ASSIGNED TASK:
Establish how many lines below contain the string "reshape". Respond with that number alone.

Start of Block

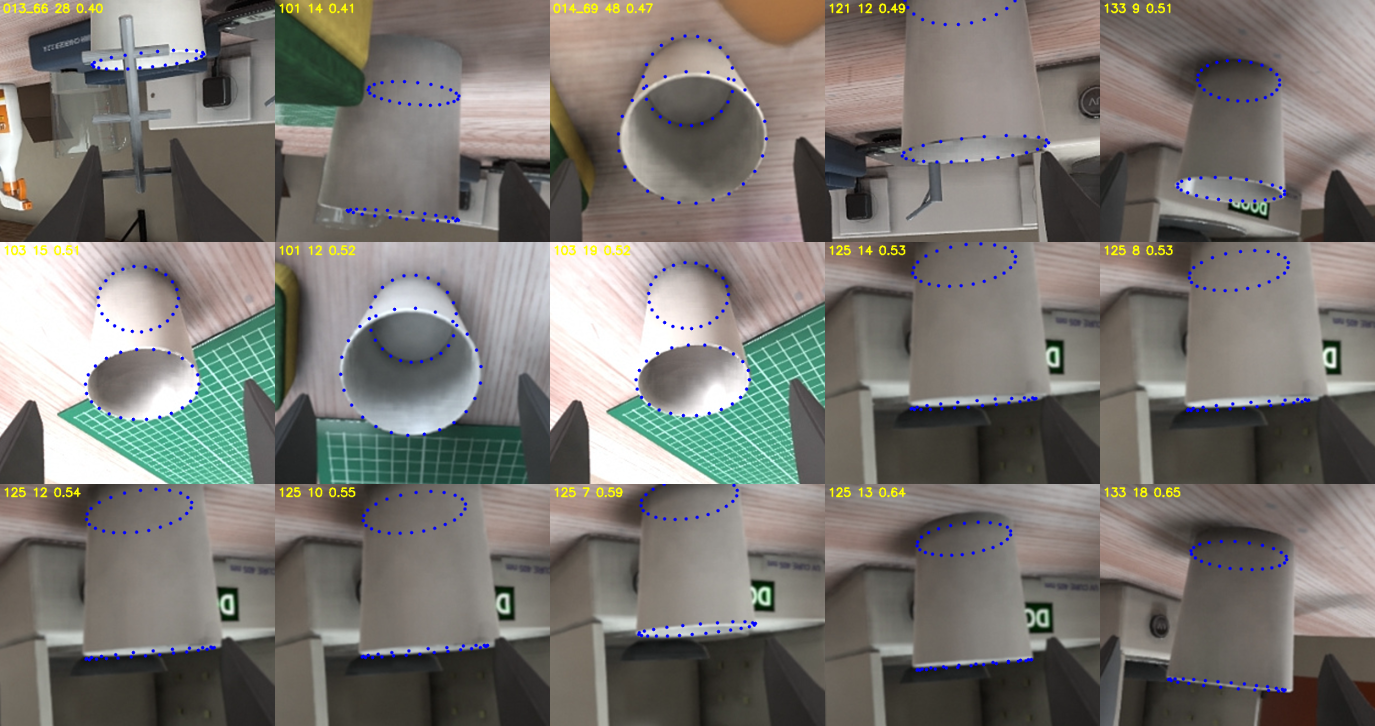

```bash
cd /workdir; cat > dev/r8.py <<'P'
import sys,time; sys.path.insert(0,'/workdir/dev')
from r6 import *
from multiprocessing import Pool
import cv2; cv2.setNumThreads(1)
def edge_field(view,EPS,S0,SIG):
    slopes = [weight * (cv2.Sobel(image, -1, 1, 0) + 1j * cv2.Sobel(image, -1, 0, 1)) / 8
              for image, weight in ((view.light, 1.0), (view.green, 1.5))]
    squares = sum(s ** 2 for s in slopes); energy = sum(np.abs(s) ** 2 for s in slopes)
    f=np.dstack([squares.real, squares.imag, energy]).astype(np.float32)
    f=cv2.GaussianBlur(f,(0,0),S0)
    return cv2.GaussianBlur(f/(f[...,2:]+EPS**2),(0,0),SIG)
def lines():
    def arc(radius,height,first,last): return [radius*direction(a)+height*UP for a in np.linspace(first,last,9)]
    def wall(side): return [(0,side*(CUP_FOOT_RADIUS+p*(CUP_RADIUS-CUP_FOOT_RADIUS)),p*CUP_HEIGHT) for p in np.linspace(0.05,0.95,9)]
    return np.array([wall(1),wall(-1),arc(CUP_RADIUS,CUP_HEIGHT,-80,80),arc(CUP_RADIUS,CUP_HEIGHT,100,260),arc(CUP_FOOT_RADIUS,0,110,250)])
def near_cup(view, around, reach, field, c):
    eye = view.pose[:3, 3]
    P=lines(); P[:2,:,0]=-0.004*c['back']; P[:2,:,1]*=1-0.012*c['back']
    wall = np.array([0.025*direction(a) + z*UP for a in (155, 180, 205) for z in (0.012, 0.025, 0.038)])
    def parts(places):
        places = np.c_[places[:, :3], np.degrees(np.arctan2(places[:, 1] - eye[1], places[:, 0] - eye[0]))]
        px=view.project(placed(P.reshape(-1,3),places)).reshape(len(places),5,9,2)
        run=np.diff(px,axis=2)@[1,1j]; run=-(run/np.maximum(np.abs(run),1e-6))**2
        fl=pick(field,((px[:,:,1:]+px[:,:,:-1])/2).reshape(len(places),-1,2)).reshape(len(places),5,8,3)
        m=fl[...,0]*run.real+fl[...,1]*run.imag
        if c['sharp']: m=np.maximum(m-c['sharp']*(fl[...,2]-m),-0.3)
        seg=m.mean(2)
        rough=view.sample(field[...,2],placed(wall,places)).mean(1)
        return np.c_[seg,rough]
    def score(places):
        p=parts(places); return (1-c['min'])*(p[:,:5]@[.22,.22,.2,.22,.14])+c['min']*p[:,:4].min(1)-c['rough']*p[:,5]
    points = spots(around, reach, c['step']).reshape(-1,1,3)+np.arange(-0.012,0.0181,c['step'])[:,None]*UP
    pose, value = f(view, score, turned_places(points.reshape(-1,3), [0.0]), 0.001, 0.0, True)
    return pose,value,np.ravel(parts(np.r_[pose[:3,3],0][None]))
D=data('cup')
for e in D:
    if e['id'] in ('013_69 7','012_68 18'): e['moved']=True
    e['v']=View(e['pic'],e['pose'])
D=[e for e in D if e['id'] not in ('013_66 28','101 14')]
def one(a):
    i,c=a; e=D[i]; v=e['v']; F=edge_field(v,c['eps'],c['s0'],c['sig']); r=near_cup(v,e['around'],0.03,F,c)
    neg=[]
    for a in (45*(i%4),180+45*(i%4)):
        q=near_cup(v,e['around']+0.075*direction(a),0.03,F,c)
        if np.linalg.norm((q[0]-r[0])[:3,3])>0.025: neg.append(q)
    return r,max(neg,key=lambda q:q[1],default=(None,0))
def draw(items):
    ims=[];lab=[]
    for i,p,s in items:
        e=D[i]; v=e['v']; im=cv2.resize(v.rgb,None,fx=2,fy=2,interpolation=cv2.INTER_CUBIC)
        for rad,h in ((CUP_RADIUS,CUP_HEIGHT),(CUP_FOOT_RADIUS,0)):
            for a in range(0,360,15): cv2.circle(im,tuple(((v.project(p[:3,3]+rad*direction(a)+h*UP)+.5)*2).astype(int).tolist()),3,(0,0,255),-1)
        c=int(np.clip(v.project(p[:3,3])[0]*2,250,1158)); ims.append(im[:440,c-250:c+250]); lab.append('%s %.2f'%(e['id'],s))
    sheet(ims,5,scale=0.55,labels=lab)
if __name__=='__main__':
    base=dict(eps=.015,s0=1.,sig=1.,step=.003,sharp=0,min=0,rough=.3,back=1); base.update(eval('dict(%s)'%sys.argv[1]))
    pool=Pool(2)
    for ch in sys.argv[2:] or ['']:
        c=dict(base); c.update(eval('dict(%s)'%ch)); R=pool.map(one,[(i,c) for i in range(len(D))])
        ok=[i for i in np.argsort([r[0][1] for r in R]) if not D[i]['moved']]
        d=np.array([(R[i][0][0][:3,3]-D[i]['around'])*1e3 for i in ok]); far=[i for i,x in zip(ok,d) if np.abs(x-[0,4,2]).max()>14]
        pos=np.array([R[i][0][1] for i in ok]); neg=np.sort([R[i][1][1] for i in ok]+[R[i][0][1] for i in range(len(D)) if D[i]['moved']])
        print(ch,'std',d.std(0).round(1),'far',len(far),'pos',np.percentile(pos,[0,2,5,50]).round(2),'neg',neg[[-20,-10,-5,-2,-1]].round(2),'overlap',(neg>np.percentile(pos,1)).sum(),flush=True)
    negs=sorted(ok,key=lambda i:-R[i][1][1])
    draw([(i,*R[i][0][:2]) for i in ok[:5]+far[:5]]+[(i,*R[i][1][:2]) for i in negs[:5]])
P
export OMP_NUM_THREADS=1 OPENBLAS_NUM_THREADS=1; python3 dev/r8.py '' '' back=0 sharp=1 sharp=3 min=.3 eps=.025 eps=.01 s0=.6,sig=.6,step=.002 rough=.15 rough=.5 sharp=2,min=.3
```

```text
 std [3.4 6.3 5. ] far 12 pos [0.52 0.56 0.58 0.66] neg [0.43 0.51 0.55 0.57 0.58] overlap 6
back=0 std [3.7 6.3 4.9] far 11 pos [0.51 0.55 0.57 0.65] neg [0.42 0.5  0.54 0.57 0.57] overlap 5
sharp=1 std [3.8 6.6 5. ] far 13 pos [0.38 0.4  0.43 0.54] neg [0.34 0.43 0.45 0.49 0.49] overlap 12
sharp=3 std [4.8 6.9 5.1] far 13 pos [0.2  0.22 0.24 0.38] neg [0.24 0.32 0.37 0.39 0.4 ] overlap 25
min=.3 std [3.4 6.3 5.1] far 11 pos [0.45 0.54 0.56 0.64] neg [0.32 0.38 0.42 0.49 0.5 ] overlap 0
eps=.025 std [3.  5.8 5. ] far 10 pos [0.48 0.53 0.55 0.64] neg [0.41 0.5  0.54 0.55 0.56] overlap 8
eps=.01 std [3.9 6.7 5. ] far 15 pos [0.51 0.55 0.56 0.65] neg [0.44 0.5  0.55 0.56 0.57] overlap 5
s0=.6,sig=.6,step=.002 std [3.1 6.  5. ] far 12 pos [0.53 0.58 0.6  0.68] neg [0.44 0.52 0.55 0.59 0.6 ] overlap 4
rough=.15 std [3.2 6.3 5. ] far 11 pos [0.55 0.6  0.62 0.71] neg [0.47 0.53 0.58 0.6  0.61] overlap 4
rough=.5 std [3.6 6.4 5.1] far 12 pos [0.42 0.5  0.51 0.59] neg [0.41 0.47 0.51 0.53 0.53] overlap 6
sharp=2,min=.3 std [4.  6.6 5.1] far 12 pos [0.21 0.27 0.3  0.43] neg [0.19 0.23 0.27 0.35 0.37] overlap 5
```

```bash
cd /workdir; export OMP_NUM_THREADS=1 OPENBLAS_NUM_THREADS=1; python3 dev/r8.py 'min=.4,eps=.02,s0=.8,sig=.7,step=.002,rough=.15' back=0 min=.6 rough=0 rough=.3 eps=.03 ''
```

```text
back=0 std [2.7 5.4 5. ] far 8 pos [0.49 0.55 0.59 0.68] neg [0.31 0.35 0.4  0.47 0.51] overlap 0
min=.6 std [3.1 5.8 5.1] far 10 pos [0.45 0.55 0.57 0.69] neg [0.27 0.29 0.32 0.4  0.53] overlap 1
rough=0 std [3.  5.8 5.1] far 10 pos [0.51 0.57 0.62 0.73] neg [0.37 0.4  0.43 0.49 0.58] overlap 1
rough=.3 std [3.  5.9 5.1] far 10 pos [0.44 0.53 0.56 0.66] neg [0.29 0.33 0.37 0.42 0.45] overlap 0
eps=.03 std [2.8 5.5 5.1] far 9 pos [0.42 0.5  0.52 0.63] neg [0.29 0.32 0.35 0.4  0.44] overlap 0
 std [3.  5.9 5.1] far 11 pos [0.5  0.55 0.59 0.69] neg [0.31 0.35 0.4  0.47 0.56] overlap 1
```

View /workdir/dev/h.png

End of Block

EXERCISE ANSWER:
4